Plastic Analysis of Metal Foam Core Sandwich Beam Transversely Loaded by a Flat Punch: Combined Local Denting and Overall Deformation

[+] Author and Article Information
Qing Hua Qin

State Key Laboratory for the Strength and Vibration of Mechanical Structures, Department of Engineering Mechanics,  Xi’an Jiaotong University, Xi’an 710049, China

T. J. Wang1

State Key Laboratory for the Strength and Vibration of Mechanical Structures, Department of Engineering Mechanics,  Xi’an Jiaotong University, Xi’an 710049, Chinawangtj@mail.xjtu.edu.cn

1

Corresponding author.

J. Appl. Mech 79(4), 041010 (May 09, 2012) (12 pages) doi:10.1115/1.4005561 History: Received February 15, 2011; Revised August 11, 2011; Posted January 30, 2012; Published May 09, 2012; Online May 09, 2012

The objective of this work is to investigate the quasi-static plastic behavior of a fully clamped metal foam core sandwich beam transversely loaded by a flat punch. A rigid-plastic beam-on-foundation model is extended to study the local denting deformation of a metal foam core sandwich beam. The effects of local denting and core strength on the overall deformation are incorporated in the analysis. Analytical solutions are derived for three different regimes of post-yield deformation mechanisms. Additionally, finite element results are obtained. Comparisons of the present analytical predictions with numerical, previous experimental, and analytical results are presented, respectively.

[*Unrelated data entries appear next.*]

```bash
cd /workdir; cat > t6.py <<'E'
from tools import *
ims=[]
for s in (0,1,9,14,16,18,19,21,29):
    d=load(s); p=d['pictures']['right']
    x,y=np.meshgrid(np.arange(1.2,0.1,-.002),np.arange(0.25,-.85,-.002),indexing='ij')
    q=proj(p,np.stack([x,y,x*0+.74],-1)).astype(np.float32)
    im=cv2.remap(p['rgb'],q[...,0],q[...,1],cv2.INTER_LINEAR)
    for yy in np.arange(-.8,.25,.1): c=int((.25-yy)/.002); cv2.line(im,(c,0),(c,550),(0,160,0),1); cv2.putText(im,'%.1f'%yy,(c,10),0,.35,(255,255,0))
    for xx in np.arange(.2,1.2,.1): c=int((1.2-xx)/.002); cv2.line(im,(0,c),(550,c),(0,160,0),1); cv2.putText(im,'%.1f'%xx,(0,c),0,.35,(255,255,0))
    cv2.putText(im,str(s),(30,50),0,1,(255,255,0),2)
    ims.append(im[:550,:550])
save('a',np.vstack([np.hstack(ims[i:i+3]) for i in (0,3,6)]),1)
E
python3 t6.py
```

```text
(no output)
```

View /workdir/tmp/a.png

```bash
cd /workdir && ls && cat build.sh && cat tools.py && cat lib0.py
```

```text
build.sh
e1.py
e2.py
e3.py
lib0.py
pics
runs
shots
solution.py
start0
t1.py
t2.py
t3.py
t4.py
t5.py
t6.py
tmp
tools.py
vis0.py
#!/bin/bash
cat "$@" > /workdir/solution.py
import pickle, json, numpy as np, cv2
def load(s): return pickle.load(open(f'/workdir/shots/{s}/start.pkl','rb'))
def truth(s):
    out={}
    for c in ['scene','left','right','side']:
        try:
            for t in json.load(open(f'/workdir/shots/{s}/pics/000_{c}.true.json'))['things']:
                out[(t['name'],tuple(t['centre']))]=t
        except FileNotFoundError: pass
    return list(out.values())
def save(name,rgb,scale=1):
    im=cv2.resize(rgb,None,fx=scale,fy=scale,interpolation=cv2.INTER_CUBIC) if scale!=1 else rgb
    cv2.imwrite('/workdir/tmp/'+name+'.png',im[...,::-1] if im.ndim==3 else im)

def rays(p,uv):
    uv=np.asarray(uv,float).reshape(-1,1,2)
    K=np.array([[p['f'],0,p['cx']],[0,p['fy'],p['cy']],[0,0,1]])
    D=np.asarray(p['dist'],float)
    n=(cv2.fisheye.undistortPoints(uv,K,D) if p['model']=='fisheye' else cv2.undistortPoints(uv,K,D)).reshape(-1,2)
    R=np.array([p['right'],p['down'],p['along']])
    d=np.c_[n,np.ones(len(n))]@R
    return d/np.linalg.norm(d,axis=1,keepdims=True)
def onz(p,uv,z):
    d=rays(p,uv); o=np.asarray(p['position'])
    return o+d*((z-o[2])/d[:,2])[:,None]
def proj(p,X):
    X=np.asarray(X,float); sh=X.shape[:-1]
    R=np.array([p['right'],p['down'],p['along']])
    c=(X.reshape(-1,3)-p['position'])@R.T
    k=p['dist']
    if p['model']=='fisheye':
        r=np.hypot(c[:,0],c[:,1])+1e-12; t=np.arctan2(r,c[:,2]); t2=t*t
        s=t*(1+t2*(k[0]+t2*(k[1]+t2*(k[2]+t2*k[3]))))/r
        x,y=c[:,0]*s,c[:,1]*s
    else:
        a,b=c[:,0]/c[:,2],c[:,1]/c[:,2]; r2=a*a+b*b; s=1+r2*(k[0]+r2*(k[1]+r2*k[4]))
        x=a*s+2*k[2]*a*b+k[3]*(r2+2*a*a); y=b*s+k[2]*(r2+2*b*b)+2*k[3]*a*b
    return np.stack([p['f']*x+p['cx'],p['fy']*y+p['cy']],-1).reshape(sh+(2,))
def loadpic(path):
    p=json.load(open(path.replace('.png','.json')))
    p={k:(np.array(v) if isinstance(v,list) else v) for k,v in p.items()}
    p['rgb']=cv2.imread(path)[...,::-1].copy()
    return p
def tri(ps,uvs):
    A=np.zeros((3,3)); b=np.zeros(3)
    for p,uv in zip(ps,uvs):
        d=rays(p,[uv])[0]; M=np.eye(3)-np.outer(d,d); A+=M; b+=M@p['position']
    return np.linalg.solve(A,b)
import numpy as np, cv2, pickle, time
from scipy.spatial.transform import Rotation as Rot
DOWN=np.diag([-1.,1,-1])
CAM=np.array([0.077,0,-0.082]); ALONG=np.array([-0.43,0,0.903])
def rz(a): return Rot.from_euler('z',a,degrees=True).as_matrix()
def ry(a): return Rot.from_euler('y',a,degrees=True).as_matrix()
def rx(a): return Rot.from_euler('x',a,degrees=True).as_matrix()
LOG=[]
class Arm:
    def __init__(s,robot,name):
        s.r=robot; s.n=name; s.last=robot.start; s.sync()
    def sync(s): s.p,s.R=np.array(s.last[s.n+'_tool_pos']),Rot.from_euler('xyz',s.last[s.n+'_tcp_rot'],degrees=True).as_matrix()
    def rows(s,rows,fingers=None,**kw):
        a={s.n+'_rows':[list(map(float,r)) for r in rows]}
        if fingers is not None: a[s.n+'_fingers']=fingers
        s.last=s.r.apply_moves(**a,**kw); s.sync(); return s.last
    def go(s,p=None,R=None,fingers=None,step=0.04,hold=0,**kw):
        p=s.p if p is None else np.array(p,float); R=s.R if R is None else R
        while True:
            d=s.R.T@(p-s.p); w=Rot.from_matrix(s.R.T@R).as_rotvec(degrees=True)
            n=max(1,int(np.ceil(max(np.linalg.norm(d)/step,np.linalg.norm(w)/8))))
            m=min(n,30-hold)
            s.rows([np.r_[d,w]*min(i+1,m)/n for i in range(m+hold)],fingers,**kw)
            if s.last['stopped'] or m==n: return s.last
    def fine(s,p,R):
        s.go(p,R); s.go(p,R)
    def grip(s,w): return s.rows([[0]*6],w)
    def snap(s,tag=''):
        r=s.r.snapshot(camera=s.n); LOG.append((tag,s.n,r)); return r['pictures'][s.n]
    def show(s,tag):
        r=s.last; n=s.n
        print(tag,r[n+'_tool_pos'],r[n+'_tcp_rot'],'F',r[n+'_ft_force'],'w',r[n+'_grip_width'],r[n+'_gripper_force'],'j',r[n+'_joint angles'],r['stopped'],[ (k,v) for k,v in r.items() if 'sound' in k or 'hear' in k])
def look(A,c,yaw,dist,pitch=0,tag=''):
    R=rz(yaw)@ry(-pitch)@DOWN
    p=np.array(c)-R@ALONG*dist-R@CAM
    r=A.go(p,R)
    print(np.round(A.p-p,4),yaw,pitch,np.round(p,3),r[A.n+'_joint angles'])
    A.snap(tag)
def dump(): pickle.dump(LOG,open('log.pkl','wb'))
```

It is shown that local denting has a significant effect on the finite deflection response of the metal foam core sandwich structure. The load-carrying and energy absorption capacities of sandwich beams may be overestimated if the effect of local denting is neglected in analysis. It is demonstrated that the present analytial model can reasonably predict the behaviors of post-yield deformation of sandwich beams. Moreover, the present analytical method can be extended to predict the low velocity/energy impact problems of sandwich structures.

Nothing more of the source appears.